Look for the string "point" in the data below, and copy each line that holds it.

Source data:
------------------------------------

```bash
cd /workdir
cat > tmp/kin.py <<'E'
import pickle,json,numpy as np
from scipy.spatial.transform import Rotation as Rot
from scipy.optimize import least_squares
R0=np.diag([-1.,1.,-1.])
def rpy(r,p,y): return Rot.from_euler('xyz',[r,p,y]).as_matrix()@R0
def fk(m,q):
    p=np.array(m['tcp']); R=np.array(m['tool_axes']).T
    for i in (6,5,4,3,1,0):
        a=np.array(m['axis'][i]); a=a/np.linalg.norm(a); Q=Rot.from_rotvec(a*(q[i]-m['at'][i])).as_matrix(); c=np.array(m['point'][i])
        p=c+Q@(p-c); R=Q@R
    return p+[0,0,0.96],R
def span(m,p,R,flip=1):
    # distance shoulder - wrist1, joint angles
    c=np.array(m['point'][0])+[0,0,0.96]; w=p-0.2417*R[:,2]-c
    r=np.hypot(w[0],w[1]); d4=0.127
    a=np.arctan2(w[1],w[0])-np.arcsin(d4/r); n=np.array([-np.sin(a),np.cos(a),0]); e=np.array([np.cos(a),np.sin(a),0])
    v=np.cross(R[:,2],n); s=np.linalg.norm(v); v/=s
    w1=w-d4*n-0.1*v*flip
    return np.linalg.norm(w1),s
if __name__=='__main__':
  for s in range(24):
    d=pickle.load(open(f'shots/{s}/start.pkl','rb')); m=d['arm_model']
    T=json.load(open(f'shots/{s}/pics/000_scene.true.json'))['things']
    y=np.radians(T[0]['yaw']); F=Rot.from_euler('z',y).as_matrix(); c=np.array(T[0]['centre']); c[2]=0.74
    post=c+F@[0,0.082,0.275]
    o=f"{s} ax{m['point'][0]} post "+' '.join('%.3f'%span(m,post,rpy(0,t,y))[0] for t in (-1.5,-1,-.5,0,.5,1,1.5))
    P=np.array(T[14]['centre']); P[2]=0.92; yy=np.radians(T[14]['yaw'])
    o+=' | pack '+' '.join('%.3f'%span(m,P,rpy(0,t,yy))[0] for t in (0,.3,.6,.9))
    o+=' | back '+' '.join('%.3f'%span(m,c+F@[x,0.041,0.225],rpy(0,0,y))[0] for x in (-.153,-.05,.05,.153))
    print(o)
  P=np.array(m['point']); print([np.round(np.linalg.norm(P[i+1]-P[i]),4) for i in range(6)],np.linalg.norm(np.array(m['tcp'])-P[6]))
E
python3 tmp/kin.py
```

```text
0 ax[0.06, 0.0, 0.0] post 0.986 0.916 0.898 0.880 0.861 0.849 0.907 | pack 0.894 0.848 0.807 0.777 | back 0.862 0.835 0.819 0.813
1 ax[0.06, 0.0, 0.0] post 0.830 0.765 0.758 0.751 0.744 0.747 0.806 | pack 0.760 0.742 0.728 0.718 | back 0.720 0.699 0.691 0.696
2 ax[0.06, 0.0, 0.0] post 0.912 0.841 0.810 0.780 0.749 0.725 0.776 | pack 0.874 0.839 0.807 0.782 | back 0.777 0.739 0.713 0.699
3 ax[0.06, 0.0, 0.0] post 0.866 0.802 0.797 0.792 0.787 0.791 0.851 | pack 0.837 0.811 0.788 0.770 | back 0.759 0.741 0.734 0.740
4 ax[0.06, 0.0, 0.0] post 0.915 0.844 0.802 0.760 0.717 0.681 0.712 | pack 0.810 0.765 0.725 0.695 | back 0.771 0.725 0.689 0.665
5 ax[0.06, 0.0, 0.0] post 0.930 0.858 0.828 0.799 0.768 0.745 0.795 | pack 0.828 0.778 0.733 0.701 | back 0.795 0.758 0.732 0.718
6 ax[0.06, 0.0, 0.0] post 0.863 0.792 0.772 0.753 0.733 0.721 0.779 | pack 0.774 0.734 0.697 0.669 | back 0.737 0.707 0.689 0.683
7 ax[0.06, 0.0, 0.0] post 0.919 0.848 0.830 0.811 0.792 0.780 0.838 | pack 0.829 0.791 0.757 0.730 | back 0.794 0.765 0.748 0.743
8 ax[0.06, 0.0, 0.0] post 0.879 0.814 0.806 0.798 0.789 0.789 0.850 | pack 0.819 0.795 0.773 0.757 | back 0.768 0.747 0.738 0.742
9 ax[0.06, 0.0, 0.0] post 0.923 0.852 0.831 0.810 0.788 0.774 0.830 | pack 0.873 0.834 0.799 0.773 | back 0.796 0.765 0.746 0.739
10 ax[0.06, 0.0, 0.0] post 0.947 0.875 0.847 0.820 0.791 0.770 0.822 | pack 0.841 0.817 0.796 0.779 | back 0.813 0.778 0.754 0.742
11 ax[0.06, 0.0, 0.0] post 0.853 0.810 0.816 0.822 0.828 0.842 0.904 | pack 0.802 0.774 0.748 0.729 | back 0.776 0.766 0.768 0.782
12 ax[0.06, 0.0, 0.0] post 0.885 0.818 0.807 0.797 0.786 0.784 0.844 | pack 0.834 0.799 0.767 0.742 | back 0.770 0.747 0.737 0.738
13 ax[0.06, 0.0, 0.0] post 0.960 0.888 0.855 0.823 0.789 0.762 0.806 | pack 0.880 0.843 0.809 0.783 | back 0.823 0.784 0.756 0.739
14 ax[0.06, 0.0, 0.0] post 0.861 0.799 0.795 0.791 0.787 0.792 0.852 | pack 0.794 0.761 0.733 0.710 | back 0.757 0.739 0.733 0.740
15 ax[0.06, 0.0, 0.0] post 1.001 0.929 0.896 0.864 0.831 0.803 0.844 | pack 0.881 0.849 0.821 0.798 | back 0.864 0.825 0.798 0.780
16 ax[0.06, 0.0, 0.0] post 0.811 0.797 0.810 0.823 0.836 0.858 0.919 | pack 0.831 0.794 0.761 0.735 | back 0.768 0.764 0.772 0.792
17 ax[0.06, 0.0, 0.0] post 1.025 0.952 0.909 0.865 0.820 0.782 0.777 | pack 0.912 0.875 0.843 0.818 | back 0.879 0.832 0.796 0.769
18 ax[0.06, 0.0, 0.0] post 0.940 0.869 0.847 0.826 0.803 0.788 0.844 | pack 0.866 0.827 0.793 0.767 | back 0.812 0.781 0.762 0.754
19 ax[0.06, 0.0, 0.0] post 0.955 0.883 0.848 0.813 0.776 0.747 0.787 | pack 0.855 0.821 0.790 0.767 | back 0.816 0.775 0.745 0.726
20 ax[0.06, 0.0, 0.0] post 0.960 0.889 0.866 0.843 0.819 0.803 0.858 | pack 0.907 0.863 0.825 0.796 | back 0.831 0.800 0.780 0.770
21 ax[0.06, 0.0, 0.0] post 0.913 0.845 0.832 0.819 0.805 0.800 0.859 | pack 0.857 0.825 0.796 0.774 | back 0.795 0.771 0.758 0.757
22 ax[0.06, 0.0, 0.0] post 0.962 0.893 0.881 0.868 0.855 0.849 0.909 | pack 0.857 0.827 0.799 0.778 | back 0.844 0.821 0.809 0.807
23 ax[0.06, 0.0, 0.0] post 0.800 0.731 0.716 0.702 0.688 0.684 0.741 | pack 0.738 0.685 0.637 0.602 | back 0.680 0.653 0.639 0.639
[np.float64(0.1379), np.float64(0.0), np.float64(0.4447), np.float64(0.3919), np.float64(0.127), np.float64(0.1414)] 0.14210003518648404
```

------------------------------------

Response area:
        a=np.array(m['axis'][i]); a=a/np.linalg.norm(a); Q=Rot.from_rotvec(a*(q[i]-m['at'][i])).as_matrix(); c=np.array(m['point'][i])
    c=np.array(m['point'][0])+[0,0,0.96]; w=p-0.2417*R[:,2]-c
    o=f"{s} ax{m['point'][0]} post "+' '.join('%.3f'%span(m,post,rpy(0,t,y))[0] for t in (-1.5,-1,-.5,0,.5,1,1.5))
  P=np.array(m['point']); print([np.round(np.linalg.norm(P[i+1]-P[i]),4) for i in range(6)],np.linalg.norm(np.array(m['tcp'])-P[6]))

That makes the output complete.